Teror pinjol datang hingga belasan kali setiap hari ke telepon Mimih. Ditambah lagi, denda keterlambatan yang terus membengkak karena dihitung harian.

Mimih mengaku kapok, dan akan berjuang agar tak perlu lagi menjadi korban pinjaman online. (Foto: Awla Rajul/BandungBergerak.id)

Penulis Awla Rajul27 Desember 2021


BandungBergerak.id - Mimih Sukarmih (43) adalah ibu rumah tangga yang membuka usaha warung kelontong kecil di rumah neneknya di kawasan Cibiru, Kota Bandung. Ibarat jatuh tertimpa tangga, kondisi ekonominya dalam dua tahun terakhir terbilang sangat sulit. Selain memiliki utang di bank, Mimih juga terpaksa meminjam uang di dua layanan pinjaman online (pinjol). Seolah belum cukup nestapa itu, belakangan suaminya terkena pemberhentian hubungan kerja (PHK).

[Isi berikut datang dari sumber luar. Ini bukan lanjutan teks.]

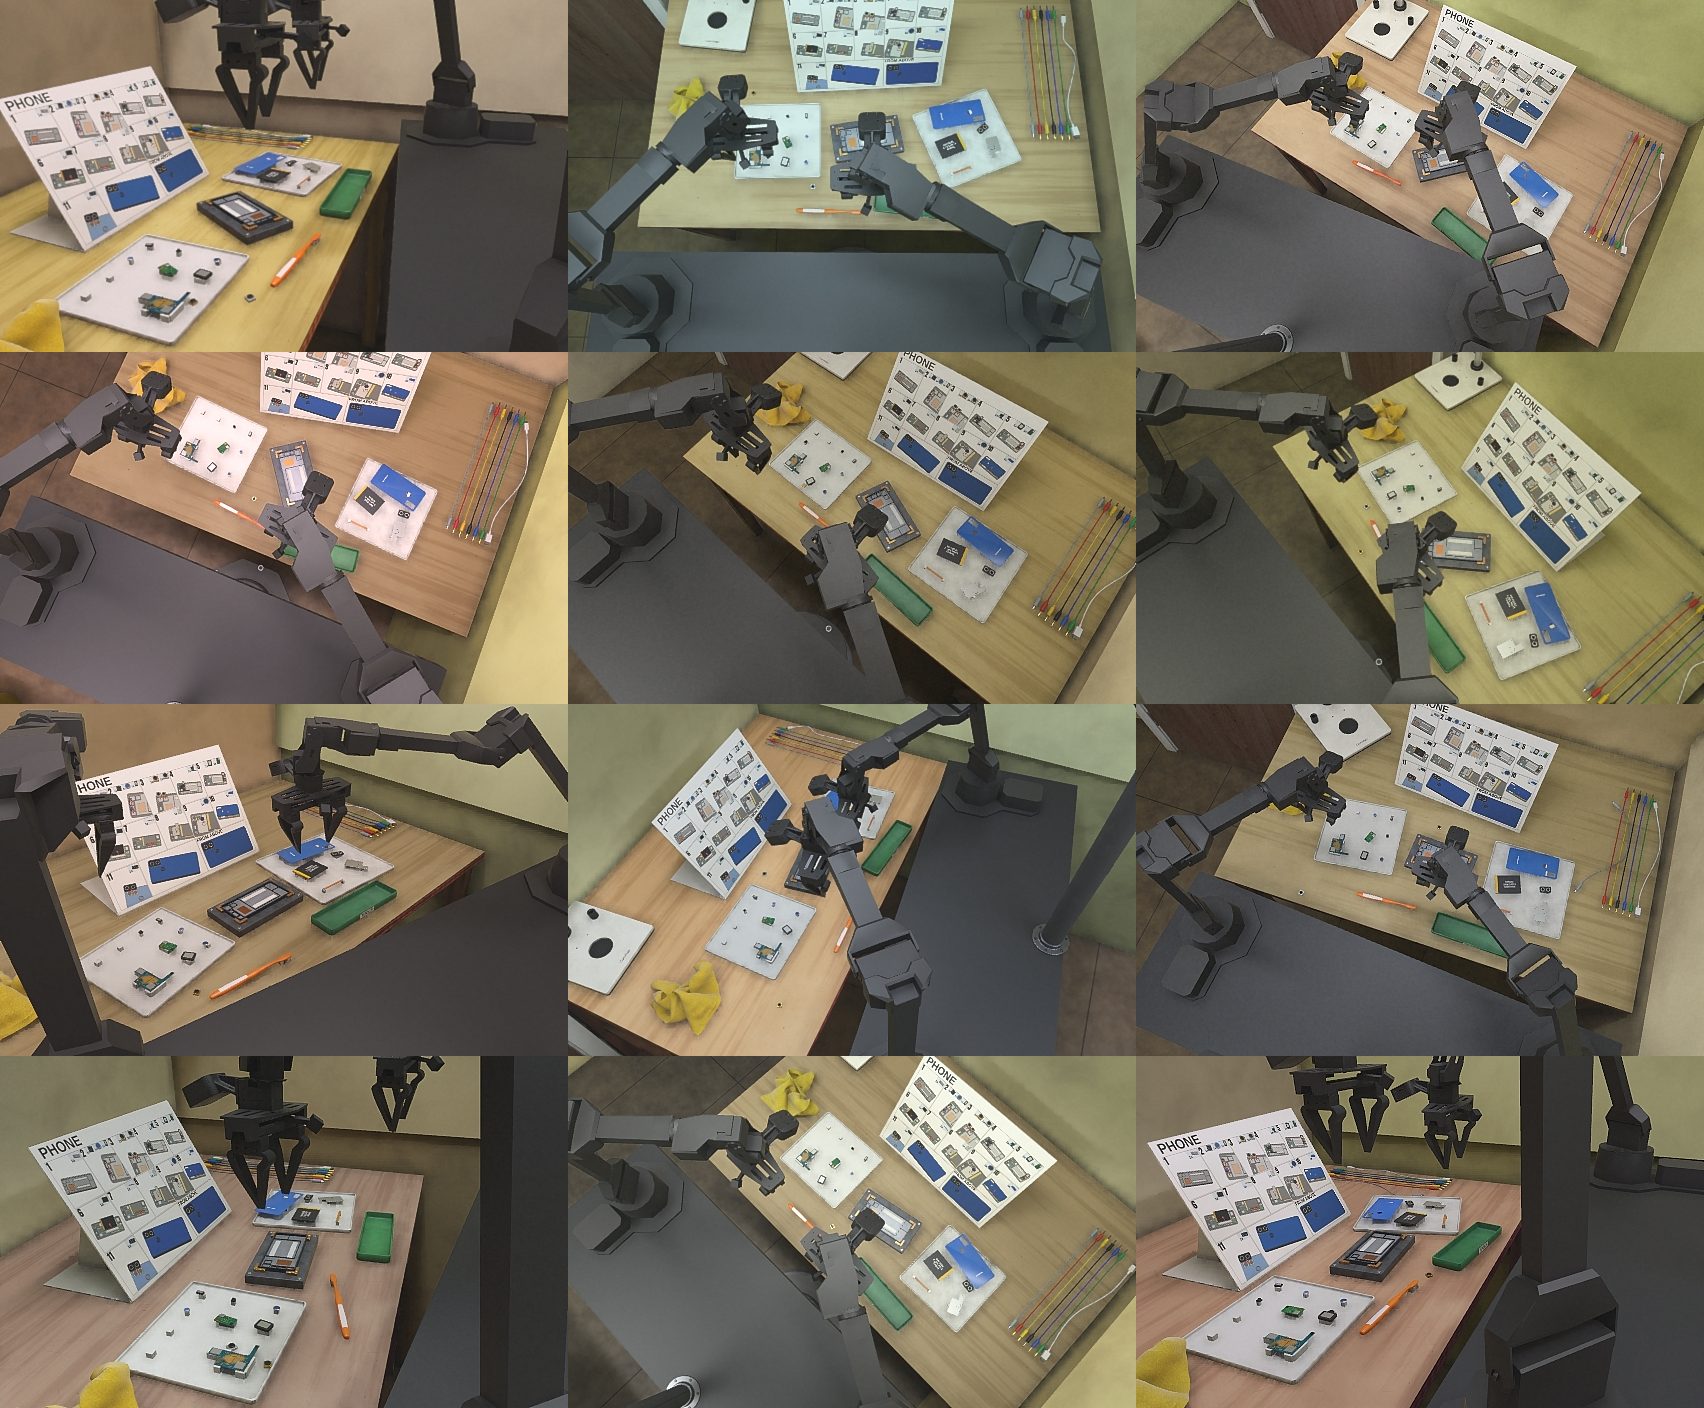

Awalnya, Mimih meminjam uang di salah satu bank milik negara untuk membangun rumah. Mimih merasa tak enak karena sudah terlalu lama tinggal di rumah sang nenek bersama ibunya. Apalagi bangunan warung kelontongnya juga meminjam sedikit tanah milik sang nenek. Mimih dan suami bertekad memiliki rumah sendiri.

Pasangan ini lalu mengajukan pinjaman ke bank dengan nominal 70 juta rupiah. Namun, selama proses pembangunan rumah hingga selesai, ternyata dana tersebut tak mencukupi. Biaya pembangunan rumah membengkak hingga dua kali lipatnya, total mencapai 145 juta rupiah.

“Ya untungnya bapaknya (suaminya) istilahnya ada orderan foto. Itu saja belum cukup. Namanya budget kan hitungannya beda, itu hitungannya habis 145 juta itu teh,” cerita Mimih kepada BandungBergerak.id, Kamis (28/10/2021) lalu.

Baca Juga: Ratusan Ribu Warga Jabar Mengalami Kemiskinan Ekstrem
Kemiskinan di Bandung Meningkat Sejak Pandemi Covid-19

Teror Tiap Hari dan Bunga Tinggi

Selama pembangunan rumah berlangsung, keuntungan jualan di warung juga dialihkan untuk menyokongnya. Imbasnya, modal di warung tergerus. Untuk menutupi kekurangan modal, Mimih terpaksa mengajukan pinjaman di salah satu layanan pinjol. 

“Modal di warung menipis, tah eta menipis gitu. Walaupun di hati enggak pengen minjem, tapi da gimananya, ibu bakat ku butuh gitu. Terus di tahun kemarin kan, 2020 bapaknya (suami) di-PHK. Jadi penghasilan kan enggak ada. Gali lubang tutup lubang, gitu aja,” ujar Mimih.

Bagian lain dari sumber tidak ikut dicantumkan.